I do know of one or two producers who will sweeten with juice/sugar just prior to bagging a cider and then hope it is used quickly... I have also seen the results of such practice when it goes wrong!

Keeving, or stopping a fermentation to leave residual sugar is surely the most elegant way of producing sweeter cider. Drawbacks are that it is neither easy or guaranteed to work and should be held in heavy glass sparkling drink bottles for safety. Done well, this style of cider commands the best prices, but I cannot see festivals or pubs selling sweet cider from champagne bottles!

An alternative to the storage problem, CAMRA may say, is to use polypins (rigid containers fitted with a one way vent). Well, perhaps this is true while the cider is in storage or if the contents are to be used very quickly. However, once the polypin is breached and air meets the cider the quality of the diminishes surprisingly quickly (due to oxidisation and any bugs in the air). Air doesn't get in to a bag in box as it is collapses as cider is drawn. There is also the problem of cleanliness. How many producers have has polypins returned damaged or filthy - or not even their own polypins but some 90 year old version (especially from CAMRA festivals?!). At between £30 - £40 per container, they are not a cheap alternative to bag in box - and with the questionable benefits it isn't that practical or cost effective.

Summary


In summary, pasteurisation is necessary for any sweet cider created to only contain natural ingredients, or if bagged before it is fully mature. Cider yeast is powerful stuff and it is not easy to stop fermentation without it. The alternatives are either debatable or flawed. The negative is that there is some pay off in terms of alteration to flavour.

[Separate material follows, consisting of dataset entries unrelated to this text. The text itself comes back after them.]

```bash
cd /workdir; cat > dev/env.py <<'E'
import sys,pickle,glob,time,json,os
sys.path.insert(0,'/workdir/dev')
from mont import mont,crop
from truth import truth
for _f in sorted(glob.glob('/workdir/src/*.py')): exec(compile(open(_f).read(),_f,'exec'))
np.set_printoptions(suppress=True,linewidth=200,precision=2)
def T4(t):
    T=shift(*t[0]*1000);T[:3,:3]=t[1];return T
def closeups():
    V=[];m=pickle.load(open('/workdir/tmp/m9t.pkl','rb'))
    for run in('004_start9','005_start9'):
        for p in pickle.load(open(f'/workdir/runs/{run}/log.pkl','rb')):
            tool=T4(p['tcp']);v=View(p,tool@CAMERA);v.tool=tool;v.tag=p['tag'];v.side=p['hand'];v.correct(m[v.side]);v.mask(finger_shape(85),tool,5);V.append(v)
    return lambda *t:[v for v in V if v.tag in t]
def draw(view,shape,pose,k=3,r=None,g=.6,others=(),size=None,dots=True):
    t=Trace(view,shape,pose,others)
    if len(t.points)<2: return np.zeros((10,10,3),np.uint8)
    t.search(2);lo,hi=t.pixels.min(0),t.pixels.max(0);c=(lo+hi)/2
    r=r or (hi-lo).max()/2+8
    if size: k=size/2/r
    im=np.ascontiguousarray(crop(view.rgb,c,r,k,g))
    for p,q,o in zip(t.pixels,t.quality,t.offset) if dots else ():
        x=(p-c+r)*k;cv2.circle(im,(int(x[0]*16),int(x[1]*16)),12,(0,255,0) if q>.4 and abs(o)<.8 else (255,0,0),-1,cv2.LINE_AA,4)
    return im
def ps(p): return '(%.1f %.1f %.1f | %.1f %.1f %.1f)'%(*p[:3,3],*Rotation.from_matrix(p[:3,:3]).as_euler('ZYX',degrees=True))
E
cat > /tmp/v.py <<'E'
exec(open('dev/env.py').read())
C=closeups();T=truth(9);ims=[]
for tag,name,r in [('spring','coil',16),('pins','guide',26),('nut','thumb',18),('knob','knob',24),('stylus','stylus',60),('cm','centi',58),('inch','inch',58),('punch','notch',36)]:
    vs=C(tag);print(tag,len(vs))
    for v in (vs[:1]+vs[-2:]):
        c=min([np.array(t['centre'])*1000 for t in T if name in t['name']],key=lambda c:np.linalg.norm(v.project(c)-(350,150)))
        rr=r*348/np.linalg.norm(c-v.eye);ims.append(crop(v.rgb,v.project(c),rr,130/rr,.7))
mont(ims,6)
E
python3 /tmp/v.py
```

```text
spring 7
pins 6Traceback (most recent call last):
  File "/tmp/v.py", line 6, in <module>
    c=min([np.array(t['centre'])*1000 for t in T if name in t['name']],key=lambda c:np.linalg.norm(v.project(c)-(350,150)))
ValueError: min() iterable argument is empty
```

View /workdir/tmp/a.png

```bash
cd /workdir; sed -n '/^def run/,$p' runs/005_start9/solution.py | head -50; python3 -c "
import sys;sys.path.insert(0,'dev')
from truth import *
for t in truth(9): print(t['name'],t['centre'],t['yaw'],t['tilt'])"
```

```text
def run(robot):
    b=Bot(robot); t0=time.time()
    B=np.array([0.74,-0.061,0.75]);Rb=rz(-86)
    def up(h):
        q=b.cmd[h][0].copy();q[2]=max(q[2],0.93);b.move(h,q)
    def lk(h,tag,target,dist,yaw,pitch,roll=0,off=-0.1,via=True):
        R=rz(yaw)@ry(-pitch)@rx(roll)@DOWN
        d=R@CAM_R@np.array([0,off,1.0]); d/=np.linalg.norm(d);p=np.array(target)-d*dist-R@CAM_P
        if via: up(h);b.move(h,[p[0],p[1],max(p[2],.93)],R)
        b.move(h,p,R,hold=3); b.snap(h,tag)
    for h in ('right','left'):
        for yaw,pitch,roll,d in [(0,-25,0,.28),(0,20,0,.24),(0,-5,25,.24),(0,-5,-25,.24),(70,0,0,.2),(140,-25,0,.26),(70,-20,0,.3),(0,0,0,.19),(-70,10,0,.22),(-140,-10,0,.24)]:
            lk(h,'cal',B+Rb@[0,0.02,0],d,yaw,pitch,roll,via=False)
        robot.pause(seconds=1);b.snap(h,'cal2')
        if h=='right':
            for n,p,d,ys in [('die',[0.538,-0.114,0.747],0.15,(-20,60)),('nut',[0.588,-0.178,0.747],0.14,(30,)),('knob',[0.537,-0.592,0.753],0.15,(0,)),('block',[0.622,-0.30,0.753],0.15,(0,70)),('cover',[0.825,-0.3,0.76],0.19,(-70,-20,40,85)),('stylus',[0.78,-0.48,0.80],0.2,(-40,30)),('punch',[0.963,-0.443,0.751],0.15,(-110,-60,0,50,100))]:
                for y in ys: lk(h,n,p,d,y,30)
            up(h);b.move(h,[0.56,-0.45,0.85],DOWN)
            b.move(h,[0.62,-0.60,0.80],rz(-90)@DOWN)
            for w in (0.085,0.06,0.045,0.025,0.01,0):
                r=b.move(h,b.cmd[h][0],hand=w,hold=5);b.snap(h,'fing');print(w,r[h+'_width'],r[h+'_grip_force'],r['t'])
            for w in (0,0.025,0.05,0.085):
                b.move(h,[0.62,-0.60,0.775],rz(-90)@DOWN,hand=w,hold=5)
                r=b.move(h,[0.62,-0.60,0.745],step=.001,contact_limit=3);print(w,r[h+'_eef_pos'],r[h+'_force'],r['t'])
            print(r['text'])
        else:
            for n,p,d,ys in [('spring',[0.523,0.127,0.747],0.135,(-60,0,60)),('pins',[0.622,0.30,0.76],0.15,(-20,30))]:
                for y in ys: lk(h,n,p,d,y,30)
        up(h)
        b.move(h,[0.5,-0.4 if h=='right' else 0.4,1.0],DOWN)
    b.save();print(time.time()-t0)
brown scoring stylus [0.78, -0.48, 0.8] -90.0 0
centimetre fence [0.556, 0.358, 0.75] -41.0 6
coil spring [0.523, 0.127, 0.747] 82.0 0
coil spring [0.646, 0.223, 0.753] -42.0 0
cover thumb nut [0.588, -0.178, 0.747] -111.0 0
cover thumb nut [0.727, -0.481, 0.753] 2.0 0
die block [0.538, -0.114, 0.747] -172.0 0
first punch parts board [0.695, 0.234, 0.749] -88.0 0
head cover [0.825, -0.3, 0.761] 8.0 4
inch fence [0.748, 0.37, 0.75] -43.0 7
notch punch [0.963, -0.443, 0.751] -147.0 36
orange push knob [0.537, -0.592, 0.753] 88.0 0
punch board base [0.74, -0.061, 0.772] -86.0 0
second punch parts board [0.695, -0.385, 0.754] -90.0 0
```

Oddly, supermarkets generally insist on pasteurisation... even where ciders are either artificially sweetened or dry. This probably has more to do with Elf and Safety overkill than anything else... and I suspect that protest from a cider maker would fall on deaf ears.

Additional note


For large companies, they no longer need to pasteurise. This is where this blog post cross threads with the next Cider101 planned – filtration. Cider can be sweetened, filtered finely to remove all yeast and bottled without risk of renewed fermentation, as long as it is done in ‘clean room’ environment (i.e. absolutely sterile). This is an expensive way of doing things, and is only really available to larger producers, or smaller producers who pay for the privilege of 'clean room' and micro filtration processes. I will cover the filtration side of this next time, but I would say that there is a pay off – after all, which is larger – yeast cells or other cells that make up the flavour/body etc? OK – lets not get too technical eh, but (borrowing from the knowledge of Andrew Lea) flavour is lost this way in a much more pronounced way than for pasteurising alone.